Отчаянно пытаясь открыть окно в кабинете, я чуть не напоролась на гвоздь, торчавший из подоконника. Дурацкий старый дом! Наконец ставни поддались. Схватив книгу с отцовского стола, я обмахивала ею детектор, пока не прекратился рев сирены.
В ушах все еще звенело, когда я положила книгу обратно в хаос, царивший на папином рабочем столе. Повсюду стопками высились бумаги и тома. Фолиант в потрескавшемся кожаном переплете, который я держала в руках, выглядел древнее, чем любой экземпляр из местного отделения библиотеки Роуз-Крест. На обложке был вытеснен серебром изящный цветочный бутон, серебрились и полустертые буквы заглавия: «Loup-Garou».[10]

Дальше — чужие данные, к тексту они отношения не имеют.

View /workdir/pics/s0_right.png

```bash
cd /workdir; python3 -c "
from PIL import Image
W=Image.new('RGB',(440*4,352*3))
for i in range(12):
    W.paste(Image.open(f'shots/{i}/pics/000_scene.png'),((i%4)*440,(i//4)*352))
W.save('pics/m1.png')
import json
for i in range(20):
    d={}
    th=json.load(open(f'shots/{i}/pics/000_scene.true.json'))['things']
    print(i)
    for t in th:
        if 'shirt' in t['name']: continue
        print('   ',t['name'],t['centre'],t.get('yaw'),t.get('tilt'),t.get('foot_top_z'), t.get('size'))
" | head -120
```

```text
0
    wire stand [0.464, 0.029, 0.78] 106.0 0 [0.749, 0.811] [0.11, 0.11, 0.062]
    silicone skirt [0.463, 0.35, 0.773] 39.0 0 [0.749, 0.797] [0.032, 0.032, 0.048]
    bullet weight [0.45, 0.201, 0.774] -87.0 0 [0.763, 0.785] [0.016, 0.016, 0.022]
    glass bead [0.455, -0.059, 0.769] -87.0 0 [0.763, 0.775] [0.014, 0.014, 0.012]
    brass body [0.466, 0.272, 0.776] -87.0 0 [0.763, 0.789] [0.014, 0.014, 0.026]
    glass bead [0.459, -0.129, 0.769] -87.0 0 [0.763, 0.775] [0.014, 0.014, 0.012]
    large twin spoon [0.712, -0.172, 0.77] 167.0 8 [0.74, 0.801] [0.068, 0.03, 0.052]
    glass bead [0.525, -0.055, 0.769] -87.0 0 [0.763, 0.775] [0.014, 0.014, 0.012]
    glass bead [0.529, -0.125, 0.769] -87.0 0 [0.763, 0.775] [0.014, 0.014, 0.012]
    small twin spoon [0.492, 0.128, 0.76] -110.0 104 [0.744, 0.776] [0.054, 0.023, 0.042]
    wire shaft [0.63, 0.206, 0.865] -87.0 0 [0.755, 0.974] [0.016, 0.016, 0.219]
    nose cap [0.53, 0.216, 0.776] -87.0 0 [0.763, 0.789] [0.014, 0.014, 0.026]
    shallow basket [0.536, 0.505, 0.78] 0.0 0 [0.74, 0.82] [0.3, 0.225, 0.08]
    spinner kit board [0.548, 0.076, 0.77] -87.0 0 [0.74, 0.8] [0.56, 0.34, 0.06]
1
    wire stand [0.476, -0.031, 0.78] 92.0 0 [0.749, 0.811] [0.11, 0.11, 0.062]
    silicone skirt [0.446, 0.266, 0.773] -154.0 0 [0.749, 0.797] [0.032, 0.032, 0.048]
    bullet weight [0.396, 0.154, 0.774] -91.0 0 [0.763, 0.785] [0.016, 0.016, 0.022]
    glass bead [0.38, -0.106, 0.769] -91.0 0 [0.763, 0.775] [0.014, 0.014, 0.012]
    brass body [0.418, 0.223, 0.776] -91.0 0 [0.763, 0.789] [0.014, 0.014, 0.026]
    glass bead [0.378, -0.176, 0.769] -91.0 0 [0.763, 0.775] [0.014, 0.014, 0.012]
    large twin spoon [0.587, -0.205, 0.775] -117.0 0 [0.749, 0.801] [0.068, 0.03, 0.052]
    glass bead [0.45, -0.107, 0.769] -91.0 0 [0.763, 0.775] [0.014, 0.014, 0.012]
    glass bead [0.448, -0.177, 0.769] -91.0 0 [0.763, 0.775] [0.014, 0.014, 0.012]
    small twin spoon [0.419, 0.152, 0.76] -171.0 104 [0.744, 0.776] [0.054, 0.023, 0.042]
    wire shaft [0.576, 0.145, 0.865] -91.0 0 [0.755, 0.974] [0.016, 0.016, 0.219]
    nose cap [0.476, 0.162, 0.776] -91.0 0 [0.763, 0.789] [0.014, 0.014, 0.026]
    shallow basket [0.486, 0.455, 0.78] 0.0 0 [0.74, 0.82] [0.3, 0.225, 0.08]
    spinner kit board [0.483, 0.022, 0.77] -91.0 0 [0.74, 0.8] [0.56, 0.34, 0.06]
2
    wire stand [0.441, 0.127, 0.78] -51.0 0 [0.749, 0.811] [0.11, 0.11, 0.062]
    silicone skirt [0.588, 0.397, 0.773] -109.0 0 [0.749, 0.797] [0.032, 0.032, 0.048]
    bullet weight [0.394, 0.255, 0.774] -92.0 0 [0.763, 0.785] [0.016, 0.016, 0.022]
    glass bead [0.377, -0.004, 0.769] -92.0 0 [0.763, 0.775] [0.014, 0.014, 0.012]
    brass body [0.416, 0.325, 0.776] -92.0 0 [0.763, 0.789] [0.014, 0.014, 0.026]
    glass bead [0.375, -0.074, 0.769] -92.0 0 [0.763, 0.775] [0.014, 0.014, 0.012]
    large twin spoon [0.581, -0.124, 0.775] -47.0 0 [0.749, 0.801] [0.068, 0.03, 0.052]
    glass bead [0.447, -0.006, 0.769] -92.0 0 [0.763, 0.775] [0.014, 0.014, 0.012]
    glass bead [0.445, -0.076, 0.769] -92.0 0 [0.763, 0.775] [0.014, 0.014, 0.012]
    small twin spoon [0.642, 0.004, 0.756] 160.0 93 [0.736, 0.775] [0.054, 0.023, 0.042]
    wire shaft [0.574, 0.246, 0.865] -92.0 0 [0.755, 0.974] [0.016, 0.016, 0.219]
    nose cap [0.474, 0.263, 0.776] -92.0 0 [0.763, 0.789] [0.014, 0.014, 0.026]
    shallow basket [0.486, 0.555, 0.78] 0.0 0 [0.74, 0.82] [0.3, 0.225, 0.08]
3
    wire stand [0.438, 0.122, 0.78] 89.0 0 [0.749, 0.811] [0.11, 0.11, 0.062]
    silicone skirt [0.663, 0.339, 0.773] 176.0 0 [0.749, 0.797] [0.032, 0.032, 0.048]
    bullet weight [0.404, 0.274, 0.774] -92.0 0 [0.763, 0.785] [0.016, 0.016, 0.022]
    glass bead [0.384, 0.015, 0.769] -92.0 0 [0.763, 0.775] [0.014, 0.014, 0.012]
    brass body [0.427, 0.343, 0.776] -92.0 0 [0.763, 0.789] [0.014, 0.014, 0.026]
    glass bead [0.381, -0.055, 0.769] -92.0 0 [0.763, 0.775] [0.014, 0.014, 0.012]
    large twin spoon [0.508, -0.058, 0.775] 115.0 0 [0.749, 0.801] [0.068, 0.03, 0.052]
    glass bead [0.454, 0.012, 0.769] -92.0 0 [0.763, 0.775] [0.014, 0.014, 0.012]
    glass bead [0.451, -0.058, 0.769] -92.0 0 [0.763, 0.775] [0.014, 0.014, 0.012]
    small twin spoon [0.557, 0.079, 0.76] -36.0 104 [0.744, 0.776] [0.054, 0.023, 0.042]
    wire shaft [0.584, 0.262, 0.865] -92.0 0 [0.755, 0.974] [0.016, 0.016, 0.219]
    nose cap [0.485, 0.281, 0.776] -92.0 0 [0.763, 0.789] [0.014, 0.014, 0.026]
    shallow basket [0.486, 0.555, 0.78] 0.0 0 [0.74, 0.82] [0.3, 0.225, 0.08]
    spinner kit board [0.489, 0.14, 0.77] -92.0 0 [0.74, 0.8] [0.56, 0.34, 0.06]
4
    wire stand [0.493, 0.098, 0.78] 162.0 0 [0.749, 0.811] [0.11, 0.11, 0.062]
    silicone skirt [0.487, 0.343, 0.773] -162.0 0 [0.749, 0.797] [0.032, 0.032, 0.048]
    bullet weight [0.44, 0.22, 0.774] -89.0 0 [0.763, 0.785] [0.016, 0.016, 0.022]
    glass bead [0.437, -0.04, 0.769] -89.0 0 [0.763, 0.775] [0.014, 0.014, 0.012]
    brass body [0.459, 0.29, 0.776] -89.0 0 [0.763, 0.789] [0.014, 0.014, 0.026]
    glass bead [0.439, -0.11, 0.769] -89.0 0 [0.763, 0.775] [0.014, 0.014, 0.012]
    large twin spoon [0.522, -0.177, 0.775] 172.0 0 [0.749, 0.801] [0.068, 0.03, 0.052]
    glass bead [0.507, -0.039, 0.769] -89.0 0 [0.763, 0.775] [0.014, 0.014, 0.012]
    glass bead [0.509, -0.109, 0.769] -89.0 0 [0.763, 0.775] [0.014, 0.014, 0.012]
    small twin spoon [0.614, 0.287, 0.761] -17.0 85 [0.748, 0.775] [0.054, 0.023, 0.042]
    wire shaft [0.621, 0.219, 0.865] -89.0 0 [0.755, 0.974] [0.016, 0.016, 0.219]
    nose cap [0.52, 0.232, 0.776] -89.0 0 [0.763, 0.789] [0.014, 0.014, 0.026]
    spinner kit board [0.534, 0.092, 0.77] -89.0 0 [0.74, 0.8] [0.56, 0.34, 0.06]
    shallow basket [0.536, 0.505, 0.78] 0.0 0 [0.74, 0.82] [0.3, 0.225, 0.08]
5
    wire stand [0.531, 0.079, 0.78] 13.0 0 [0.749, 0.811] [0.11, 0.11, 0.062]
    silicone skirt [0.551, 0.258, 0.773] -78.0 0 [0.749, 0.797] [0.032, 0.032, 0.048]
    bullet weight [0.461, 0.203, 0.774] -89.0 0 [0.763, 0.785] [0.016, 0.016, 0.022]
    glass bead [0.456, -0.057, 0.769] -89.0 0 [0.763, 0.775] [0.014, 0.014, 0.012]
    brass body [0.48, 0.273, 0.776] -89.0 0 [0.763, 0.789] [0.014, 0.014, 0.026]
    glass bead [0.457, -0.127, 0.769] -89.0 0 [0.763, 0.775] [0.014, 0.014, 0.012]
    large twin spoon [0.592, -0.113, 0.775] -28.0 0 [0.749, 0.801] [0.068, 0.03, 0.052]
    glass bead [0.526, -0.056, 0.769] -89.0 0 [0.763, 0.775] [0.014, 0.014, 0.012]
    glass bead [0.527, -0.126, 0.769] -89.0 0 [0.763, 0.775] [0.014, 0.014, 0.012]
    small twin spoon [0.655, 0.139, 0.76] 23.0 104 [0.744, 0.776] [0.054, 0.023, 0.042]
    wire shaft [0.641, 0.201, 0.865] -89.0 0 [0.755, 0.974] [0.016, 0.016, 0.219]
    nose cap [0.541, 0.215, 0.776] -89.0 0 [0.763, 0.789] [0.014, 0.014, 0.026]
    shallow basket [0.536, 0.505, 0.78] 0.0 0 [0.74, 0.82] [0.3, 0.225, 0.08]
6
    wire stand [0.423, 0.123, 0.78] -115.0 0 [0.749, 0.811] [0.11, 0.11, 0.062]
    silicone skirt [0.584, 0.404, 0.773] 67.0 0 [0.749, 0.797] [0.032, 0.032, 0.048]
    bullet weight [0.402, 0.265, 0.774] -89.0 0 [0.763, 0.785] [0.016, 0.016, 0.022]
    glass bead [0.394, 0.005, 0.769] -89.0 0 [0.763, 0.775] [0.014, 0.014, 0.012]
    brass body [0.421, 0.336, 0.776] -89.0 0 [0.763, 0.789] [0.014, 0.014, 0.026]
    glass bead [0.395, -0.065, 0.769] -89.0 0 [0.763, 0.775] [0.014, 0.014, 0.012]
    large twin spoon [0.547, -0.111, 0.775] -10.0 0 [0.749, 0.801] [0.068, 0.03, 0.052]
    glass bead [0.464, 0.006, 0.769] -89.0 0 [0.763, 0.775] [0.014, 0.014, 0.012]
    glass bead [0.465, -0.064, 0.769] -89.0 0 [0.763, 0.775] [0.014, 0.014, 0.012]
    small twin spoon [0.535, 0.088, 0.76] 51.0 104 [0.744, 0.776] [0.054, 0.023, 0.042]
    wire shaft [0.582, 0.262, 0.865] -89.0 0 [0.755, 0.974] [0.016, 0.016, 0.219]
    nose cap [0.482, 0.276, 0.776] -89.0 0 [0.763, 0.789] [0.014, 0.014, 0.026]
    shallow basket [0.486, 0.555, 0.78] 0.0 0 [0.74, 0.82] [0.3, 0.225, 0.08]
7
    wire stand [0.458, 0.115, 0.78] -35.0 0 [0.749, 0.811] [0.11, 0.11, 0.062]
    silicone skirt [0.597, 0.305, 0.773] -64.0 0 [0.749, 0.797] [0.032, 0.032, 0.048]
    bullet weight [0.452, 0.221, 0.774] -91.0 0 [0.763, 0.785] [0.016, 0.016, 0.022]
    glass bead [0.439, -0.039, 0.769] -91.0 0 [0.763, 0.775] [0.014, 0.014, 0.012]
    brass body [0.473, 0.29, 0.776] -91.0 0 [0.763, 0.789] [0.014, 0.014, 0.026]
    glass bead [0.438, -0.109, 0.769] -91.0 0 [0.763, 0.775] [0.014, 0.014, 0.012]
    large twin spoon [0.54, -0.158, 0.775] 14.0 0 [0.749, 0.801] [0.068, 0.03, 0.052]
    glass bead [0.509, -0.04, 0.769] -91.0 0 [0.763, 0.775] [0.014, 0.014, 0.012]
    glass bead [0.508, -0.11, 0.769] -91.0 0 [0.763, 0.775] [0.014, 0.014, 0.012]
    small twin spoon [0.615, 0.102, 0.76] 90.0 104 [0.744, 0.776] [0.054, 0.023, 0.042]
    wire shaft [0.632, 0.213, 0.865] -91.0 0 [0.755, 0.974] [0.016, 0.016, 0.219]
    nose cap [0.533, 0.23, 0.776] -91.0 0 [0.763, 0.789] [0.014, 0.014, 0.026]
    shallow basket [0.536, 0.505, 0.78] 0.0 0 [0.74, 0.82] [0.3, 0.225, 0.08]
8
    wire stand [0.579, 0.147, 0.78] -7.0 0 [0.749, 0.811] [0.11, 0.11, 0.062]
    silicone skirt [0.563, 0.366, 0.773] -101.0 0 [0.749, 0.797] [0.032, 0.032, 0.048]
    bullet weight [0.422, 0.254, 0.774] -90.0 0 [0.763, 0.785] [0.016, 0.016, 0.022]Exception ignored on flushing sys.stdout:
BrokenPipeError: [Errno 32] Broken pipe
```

Это слово мне ни о чем не говорило. Я открыла книгу. Похоже, она была на французском. Я взяла со стола другую — не такую старую, но тоже видавшую виды. Заголовок гласил: «Ликантропия — благословение или проклятие?» Я хотела раскрыть ее, но тут увидела среди книжных залежей узкий и длинный бархатный футляр. Он походил на коробку для ожерелья из дорогого ювелирного магазина. Отложив книгу, я открыла футляр. В нем лежал серебряный нож Дона — тот самый, что я заперла в отцовском столе в приходе. Зачем папа принес его сюда? И почему оставил на виду? Ведь в доме есть маленький ребенок…
Входная дверь с грохотом распахнулась.
— Что здесь происходит? — эхом разнесся мамин голос.